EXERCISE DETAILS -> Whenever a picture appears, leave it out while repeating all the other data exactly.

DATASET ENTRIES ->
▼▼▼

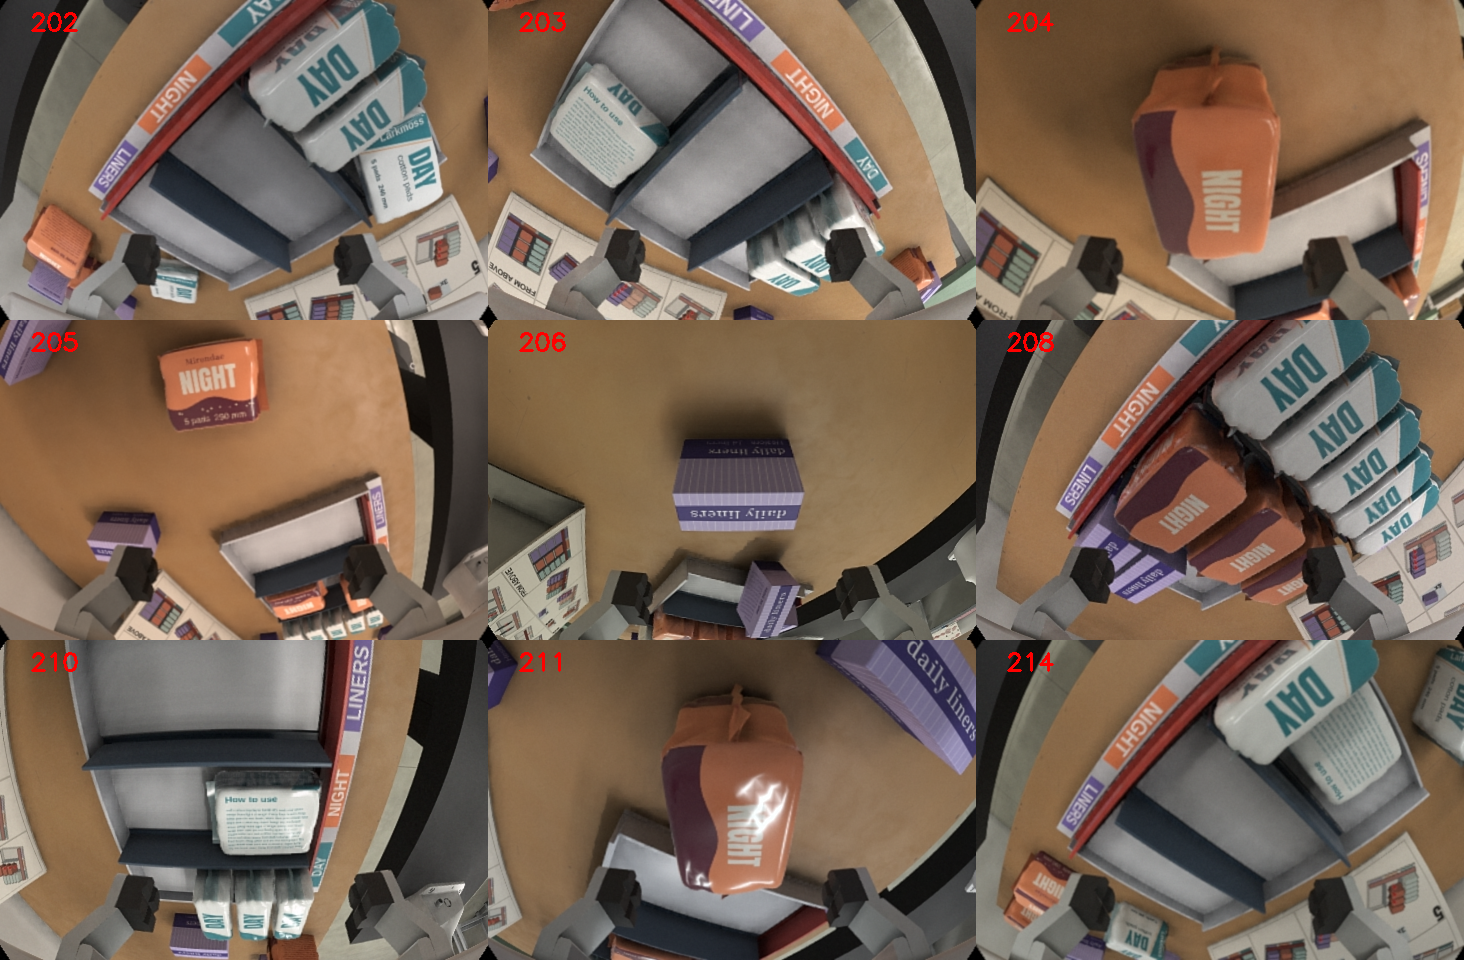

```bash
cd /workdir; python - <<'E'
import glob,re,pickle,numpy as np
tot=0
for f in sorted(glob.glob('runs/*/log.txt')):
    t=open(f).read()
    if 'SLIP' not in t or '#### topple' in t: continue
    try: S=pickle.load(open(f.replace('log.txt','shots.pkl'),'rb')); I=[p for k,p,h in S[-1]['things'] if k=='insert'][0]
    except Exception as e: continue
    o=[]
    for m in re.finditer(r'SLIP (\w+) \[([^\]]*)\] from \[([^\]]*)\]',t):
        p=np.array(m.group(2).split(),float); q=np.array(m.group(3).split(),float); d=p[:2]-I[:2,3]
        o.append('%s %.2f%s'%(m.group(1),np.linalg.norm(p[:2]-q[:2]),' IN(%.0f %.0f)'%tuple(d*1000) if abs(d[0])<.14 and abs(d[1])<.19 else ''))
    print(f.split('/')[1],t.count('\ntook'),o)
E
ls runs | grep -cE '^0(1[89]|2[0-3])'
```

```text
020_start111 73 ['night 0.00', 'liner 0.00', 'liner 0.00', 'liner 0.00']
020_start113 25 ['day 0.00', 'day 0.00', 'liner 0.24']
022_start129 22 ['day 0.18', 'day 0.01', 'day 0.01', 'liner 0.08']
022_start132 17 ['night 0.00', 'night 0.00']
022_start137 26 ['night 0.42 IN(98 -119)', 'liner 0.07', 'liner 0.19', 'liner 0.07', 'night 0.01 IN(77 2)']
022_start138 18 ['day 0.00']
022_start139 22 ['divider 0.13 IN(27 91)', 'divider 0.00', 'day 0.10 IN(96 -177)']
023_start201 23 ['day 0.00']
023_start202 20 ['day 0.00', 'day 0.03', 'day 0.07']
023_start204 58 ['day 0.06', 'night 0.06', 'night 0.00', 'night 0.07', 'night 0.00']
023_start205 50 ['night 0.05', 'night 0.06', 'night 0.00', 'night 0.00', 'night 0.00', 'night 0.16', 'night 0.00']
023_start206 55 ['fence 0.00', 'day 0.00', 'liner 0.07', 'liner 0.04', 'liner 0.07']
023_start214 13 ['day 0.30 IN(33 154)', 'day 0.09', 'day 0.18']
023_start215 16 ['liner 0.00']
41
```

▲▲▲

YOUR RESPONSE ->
```bash
cd /workdir; python - <<'E'
import glob,re,pickle,numpy as np
tot=0
for f in sorted(glob.glob('runs/*/log.txt')):
    t=open(f).read()
    if 'SLIP' not in t or '#### topple' in t: continue
    try: S=pickle.load(open(f.replace('log.txt','shots.pkl'),'rb')); I=[p for k,p,h in S[-1]['things'] if k=='insert'][0]
    except Exception as e: continue
    o=[]
    for m in re.finditer(r'SLIP (\w+) \[([^\]]*)\] from \[([^\]]*)\]',t):
        p=np.array(m.group(2).split(),float); q=np.array(m.group(3).split(),float); d=p[:2]-I[:2,3]
        o.append('%s %.2f%s'%(m.group(1),np.linalg.norm(p[:2]-q[:2]),' IN(%.0f %.0f)'%tuple(d*1000) if abs(d[0])<.14 and abs(d[1])<.19 else ''))
    print(f.split('/')[1],t.count('\ntook'),o)
E
ls runs | grep -cE '^0(1[89]|2[0-3])'
```

```text
020_start111 73 ['night 0.00', 'liner 0.00', 'liner 0.00', 'liner 0.00']
020_start113 25 ['day 0.00', 'day 0.00', 'liner 0.24']
022_start129 22 ['day 0.18', 'day 0.01', 'day 0.01', 'liner 0.08']
022_start132 17 ['night 0.00', 'night 0.00']
022_start137 26 ['night 0.42 IN(98 -119)', 'liner 0.07', 'liner 0.19', 'liner 0.07', 'night 0.01 IN(77 2)']
022_start138 18 ['day 0.00']
022_start139 22 ['divider 0.13 IN(27 91)', 'divider 0.00', 'day 0.10 IN(96 -177)']
023_start201 23 ['day 0.00']
023_start202 20 ['day 0.00', 'day 0.03', 'day 0.07']
023_start204 58 ['day 0.06', 'night 0.06', 'night 0.00', 'night 0.07', 'night 0.00']
023_start205 50 ['night 0.05', 'night 0.06', 'night 0.00', 'night 0.00', 'night 0.00', 'night 0.16', 'night 0.00']
023_start206 55 ['fence 0.00', 'day 0.00', 'liner 0.07', 'liner 0.04', 'liner 0.07']
023_start214 13 ['day 0.30 IN(33 154)', 'day 0.09', 'day 0.18']
023_start215 16 ['liner 0.00']
41
```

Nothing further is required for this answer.